La abuela tenía ojos grises aquel día. Llevaba a Madeleine de la mano y simulaba no darse cuenta, aunque a mí no lograra engañarme. La abuela no había tenido nunca los ojos tan grises como aquella mañana, tan melancólicos, tan perdidos en el instante de ayer.
A ella le encantaba instalarse en el ayer. Sentada a la mesa, zurciendo las medias rotas, contaba de esa vida lejana en Italia, fascinante para mí como un cuento de hadas. Yo la escuchaba expectante, arrodillada en una sillita de paja, desde el rincón que había adoptado como propio, en la cocina.

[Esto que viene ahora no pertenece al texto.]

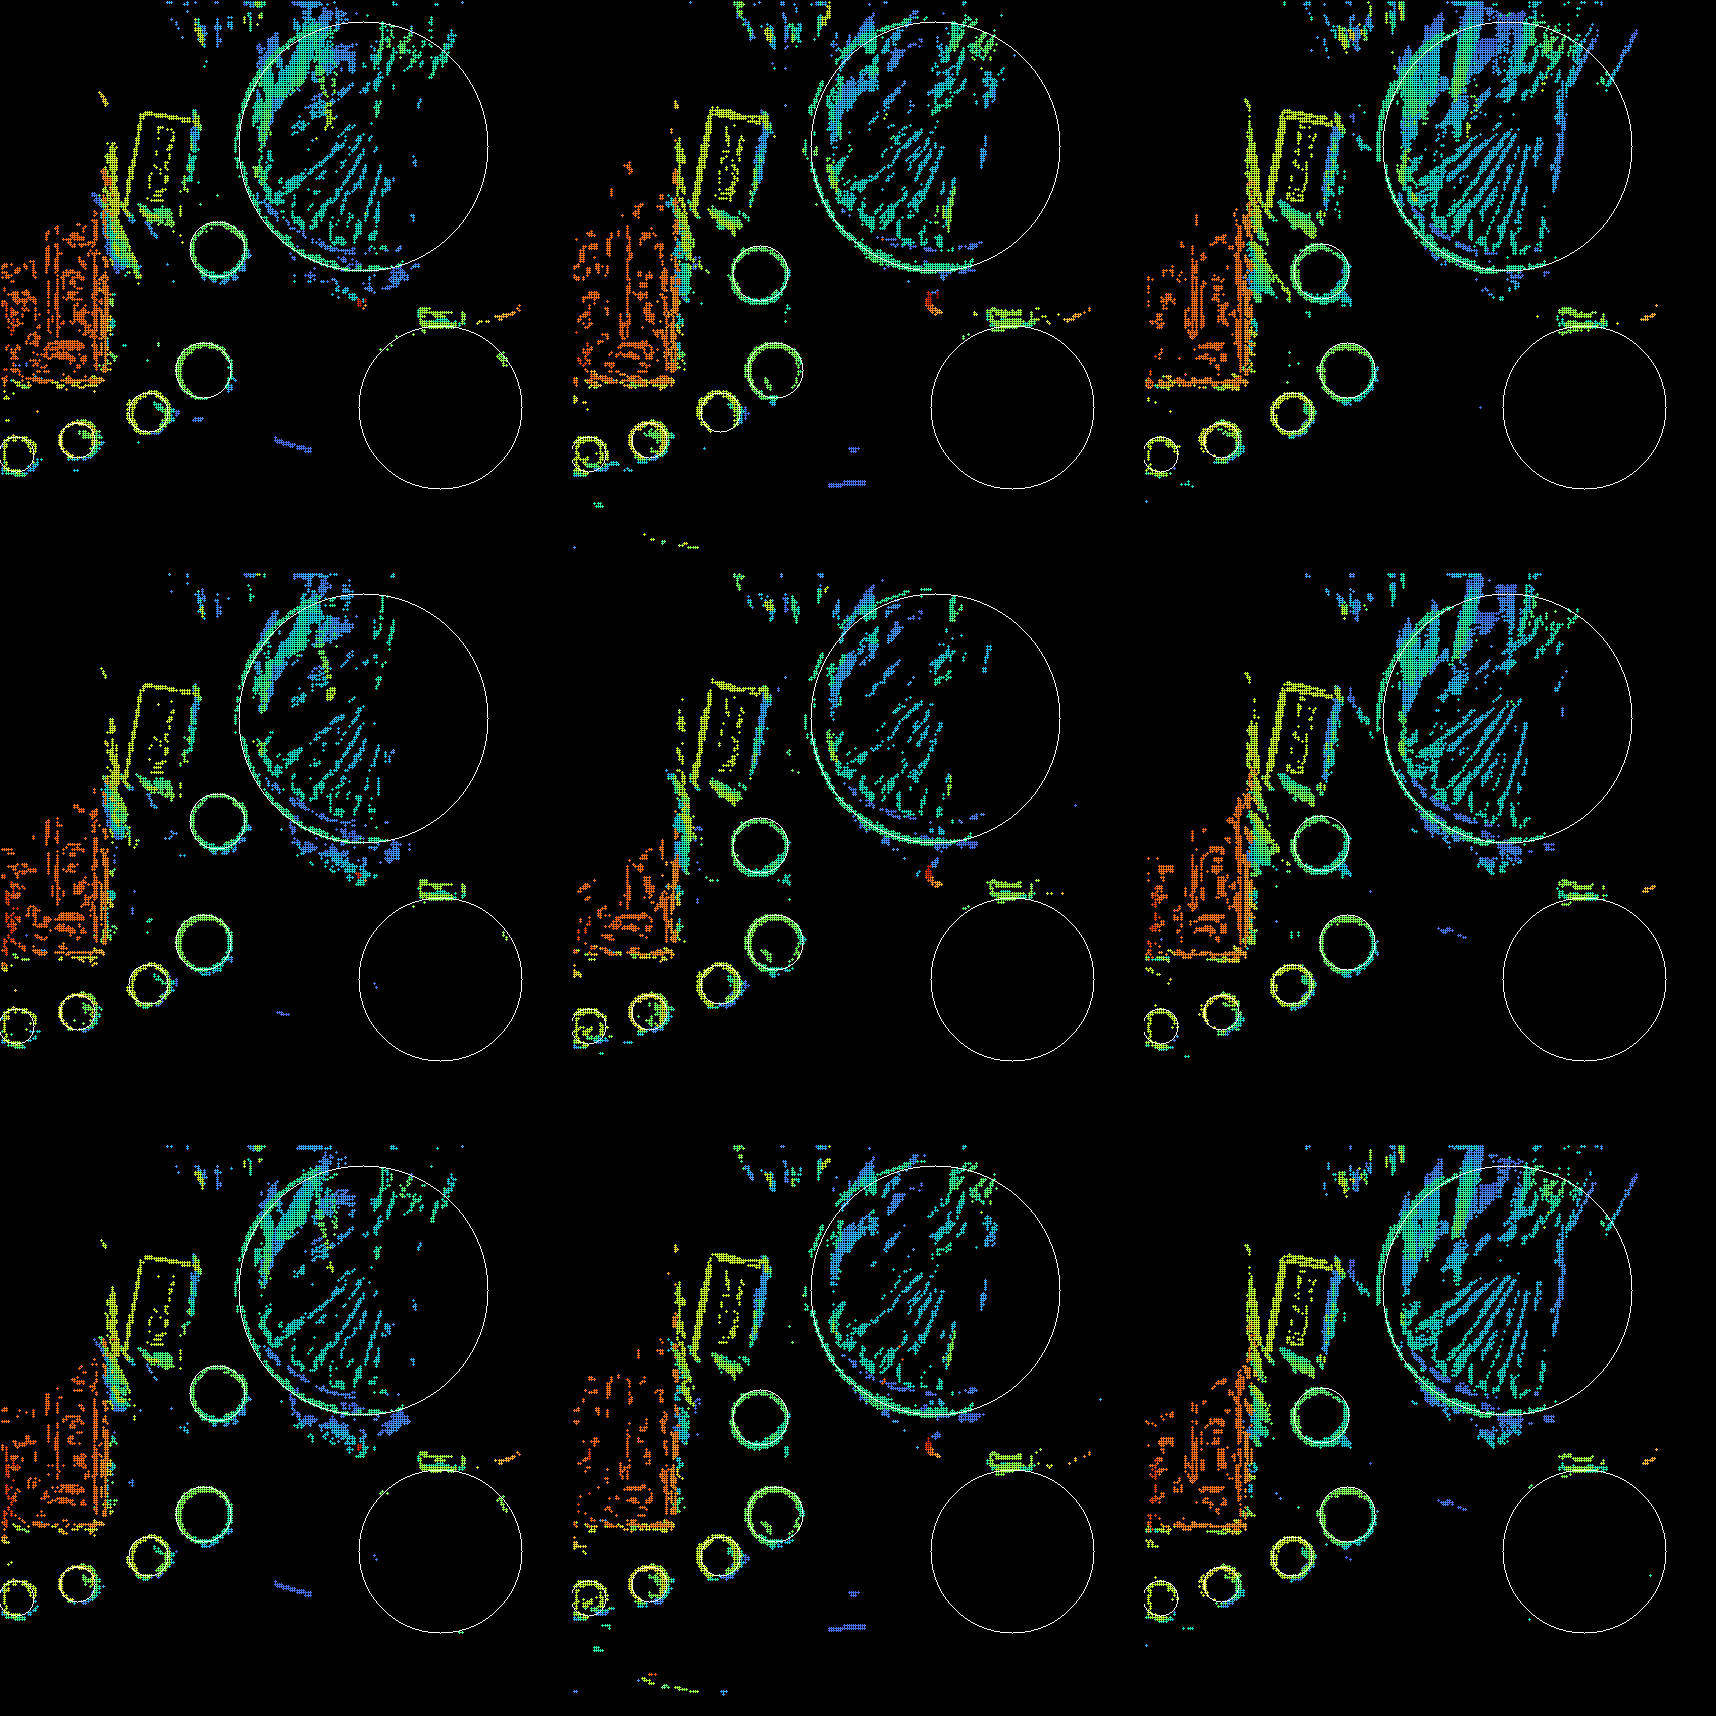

La abuela hacía buñuelos o masitas de miel para la llegada del colegio y me esperaba todas las tardes en la puerta, con su delantal enroscado a la cintura, con sus manos tibias y un poco enharinadas, con su aroma lavanda en el cuello cuando me abrazaba; y también se ocupaba de Madeleine. La peinaba, la vestía de raso rosa, y entonaba melodías de su pueblo. Era habitual escucharla cantar sólo para Madeleine, aunque la canzoneta se trepara a la madreselva del patio y llegara hasta la ventana de mi habitación. Yo apoyaba la cara al vidrio y la veía ir y venir con el cuchillo de mango gastado, ajena a todo, preocupada sólo por la salud de las plantas, removiendo la tierra, cortando hojas secas, regando los brotes nuevos. Entonces, todos sabíamos que había vuelto por un rato a las montañas y corría en un valle amplio, la cabellera suelta entre los hombros, “de chica, Carolina, era una niñita rubia que jugaba saltando y el lino me acariciaba las rodillas, la pollera ancha y … Si hubieras visto aquel paisaje, Carolina”. Yo sonreía y la llamaba y ella, al verme, levantaba la cabeza y regresaba al patio, a la madreselva, al brusco silencio de su canción. Todos sabíamos que no le gustaba que la escucharan, que sólo cantaba para Madeleine.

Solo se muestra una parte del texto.